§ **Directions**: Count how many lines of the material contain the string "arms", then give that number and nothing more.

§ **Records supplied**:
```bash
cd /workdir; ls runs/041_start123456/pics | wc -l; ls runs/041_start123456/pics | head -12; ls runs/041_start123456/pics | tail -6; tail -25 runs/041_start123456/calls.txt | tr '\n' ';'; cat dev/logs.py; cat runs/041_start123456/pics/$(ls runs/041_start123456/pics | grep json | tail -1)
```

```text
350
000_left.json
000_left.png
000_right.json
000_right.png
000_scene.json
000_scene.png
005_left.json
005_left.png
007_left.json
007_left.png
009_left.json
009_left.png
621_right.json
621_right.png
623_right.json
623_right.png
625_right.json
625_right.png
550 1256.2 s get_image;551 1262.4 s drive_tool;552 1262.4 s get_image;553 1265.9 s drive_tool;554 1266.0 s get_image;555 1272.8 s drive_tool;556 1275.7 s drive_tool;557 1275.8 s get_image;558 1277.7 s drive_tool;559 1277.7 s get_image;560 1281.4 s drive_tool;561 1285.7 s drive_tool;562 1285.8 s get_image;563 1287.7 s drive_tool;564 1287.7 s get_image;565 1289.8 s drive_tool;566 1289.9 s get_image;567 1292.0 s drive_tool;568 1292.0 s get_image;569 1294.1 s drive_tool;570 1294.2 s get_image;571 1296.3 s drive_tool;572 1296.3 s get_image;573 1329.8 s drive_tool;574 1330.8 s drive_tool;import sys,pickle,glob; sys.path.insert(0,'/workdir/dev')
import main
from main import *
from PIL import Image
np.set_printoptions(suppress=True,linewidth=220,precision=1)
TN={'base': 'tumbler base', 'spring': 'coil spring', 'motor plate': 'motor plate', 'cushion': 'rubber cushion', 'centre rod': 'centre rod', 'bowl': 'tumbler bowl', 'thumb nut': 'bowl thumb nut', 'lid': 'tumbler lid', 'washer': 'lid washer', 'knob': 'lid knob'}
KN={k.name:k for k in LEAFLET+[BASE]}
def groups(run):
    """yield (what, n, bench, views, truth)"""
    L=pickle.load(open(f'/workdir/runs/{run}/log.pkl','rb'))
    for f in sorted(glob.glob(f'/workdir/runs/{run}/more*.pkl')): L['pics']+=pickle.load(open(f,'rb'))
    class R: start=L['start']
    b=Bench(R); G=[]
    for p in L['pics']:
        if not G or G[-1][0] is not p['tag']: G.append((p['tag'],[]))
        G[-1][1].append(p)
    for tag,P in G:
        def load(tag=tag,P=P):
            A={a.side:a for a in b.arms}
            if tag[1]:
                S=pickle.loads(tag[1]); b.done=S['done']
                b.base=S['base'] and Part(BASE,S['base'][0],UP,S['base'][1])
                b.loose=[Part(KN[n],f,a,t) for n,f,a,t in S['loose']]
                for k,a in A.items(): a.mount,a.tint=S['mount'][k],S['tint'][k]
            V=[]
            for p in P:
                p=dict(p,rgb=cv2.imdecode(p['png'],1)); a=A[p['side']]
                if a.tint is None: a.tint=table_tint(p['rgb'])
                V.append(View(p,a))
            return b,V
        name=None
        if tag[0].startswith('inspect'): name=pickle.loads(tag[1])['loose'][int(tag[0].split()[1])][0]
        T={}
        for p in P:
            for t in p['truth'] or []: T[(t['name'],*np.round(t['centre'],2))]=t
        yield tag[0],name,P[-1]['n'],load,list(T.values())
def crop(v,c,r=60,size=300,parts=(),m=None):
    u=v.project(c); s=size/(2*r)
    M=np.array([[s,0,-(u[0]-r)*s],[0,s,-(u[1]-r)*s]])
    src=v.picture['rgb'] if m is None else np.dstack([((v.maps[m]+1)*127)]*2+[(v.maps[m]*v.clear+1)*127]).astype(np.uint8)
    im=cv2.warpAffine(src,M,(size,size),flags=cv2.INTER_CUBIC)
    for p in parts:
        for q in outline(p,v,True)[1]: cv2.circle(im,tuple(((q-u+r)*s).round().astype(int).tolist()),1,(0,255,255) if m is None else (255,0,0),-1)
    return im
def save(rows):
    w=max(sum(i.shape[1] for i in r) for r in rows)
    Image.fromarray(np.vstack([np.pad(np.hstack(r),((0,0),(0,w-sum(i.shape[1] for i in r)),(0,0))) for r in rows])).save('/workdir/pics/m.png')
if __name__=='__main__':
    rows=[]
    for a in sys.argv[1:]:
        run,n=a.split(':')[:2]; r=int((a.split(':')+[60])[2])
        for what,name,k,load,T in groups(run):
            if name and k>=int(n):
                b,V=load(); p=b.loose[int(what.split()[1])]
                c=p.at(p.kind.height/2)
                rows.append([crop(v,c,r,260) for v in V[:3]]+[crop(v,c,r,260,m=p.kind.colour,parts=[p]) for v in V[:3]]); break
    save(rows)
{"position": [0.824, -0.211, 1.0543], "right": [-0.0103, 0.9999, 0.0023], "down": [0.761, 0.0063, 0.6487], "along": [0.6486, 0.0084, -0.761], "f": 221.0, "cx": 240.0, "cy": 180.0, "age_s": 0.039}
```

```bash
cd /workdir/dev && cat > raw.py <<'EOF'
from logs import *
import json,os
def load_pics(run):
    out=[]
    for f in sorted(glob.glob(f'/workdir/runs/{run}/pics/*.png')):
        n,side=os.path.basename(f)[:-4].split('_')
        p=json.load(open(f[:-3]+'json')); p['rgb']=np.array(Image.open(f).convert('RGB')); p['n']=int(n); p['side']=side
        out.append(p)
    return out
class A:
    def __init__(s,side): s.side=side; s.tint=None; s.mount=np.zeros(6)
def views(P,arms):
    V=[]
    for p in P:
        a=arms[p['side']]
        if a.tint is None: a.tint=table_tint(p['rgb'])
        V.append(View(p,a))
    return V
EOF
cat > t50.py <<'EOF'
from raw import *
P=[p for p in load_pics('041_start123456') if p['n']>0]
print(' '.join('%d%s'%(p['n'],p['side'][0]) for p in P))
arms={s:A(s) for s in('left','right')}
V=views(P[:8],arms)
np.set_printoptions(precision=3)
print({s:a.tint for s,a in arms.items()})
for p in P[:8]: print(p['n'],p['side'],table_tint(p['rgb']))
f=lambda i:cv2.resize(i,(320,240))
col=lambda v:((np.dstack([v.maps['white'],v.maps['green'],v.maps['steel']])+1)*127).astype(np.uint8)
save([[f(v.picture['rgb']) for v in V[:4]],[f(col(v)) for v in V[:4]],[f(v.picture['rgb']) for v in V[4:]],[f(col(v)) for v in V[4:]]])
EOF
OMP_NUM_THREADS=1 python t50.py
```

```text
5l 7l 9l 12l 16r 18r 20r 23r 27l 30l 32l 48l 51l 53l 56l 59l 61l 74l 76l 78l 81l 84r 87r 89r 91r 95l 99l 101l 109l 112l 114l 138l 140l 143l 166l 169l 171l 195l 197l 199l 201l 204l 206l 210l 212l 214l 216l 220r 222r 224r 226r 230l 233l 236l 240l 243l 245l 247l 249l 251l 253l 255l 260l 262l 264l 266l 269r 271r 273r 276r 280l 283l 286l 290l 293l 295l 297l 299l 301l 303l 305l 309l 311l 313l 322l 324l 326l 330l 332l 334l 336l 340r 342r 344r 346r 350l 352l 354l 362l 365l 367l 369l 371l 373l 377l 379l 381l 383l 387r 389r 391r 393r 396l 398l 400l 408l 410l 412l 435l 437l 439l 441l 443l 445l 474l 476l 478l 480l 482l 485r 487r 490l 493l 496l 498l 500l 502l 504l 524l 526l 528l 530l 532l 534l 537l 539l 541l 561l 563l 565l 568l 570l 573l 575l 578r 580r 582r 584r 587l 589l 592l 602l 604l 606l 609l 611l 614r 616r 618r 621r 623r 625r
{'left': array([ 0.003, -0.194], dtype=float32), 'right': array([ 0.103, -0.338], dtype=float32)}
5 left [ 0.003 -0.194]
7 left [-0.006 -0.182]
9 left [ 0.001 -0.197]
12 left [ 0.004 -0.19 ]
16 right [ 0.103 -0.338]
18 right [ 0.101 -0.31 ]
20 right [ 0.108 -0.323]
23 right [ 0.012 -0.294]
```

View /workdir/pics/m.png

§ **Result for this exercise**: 6